Со вторым «ха-ха-ха» тоже связано немало вопросов. Заскучав в ожидании Таис, Фрасон уходит, приказав Гнафону дождаться ее возвращения. Ироническое замечание по этому поводу отпускает Парменон, который теперь открыто участвует в беседе. Он вроде бы соглашается с тем, что Фрасону нечего здесь делать: не пристало «воителю» появляться на улице с любовницей. Фрасон, чей статус «воителя» весьма сомнителен, понимает, что над ним ёрничают, и напускается на раба («Что говорить с тобою, с обезьяною хозяйскою!»), на что Гнафон снова смеется.

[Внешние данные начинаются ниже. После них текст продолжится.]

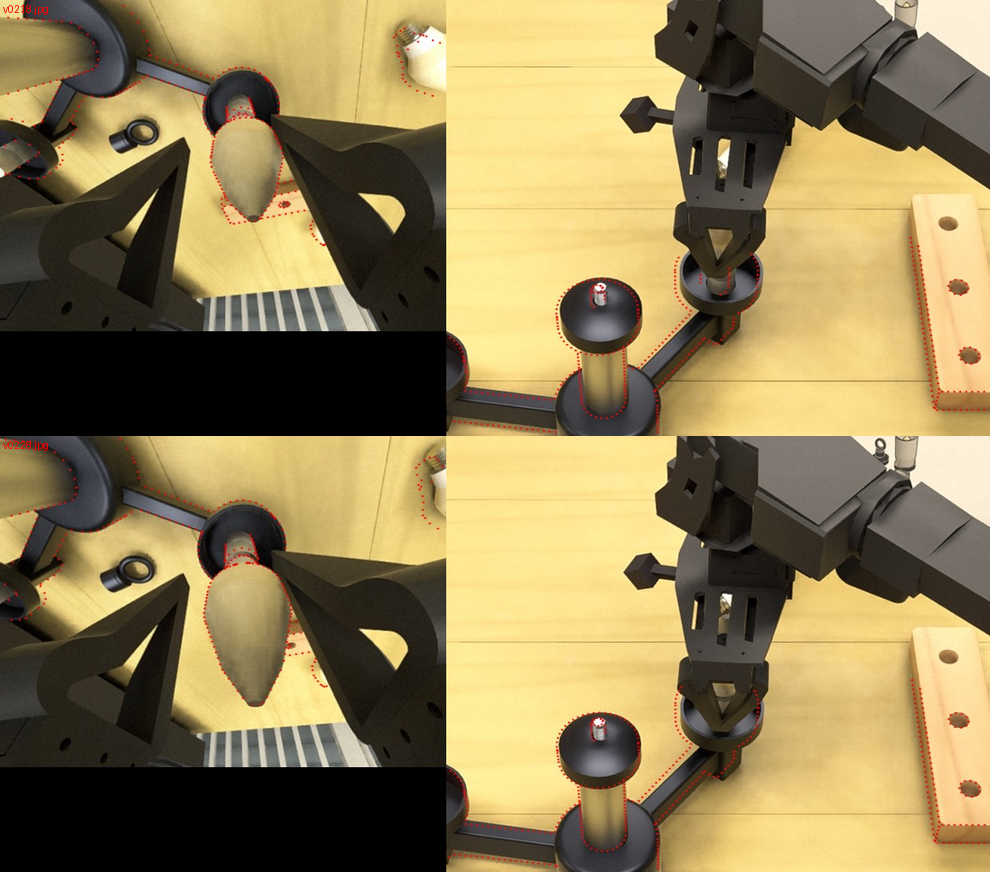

Что же – этот вопрос задает и сам Фрасон – вызывает смех на этот раз? Ответ Фрасона Парменону? Или, быть может, как утверждает сам Гнафон, воспоминание об истории про родосца? Острота про «хозяйскую обезьяну» звучит слишком плоско, и даже такой простак, как Фрасон, не поверит, что она способна кого-то так рассмешить. Допустимо предположить, что его смех все-таки вызван словами Парменона про «воителя», но по понятным причинам Гнафон не может в этом признаться и пускает Фрасону пыль в глаза, говоря, что якобы вспомнил про родосца. Короче говоря, за этим единственным «ха-ха-ха» стоит смех, который можно объяснить тремя разными способами. Должно быть, публике или читателю пьесы (как, собственно, и ее вымышленным героям) доставляло немалое удовольствие взвешивать и сопоставлять различные интерпретации шутки, разгадывая наиболее вероятный повод для веселья [47].
Реакция публики
Прежде чем переместить фокус внимания со сцены в зрительный зал, нам следует определиться с подходом к анализу смеха публики. В отличие от Диона в Колизее, людям, приходившим смотреть «Евнуха», никто не запрещал веселиться. Напротив, предполагалось, что они должны смеяться, – вопрос лишь над чем и почему? Конечно, мы не можем знать наверняка, как вели себя зрители римской комедии: смеялись ли они вообще, а если да, то когда, как и насколько самозабвенно? Если предположить, что древние театралы походили в этом отношении на современных (что, разумеется, под большим вопросом), то их опыт во многом был коллективным. БÓльшая часть публики, должно быть, смеялась в одних и тех же местах. Вероятно, они одобрительно шумели, плакали, хохотали и аплодировали вместе: в этих совместных переживаниях, в конце концов, и заключается очарование театра. Но в то же время реакции некоторых из них могли быть более личными и индивидуальными. Отдельные представители публики могли смеяться не в унисон с остальными, и причины их смеха могли быть иными. А некоторые вообще могли никак не реагировать на происходящее. Большинству из нас знакомо это неприятное чувство, которое испытываешь, сидя в театральном зале (или, скажем, перед экраном телевизора) с вымученной улыбкой рядом с людьми, покатывающимися со смеху. Чем громче они заливаются, тем большее отчуждение ты чувствуешь, и лицо твое приобретает все более каменное выражение. Вполне можно себе представить подобную ситуацию и в римском театре. Смех объединяет нас, но он же и изолирует. Наряду с теми, кто хохочет, хватаясь за бока, всегда есть те, кто не понимает (или не принимает) шутку. Для истории смеха, как мы увидим, важны и те и другие [48].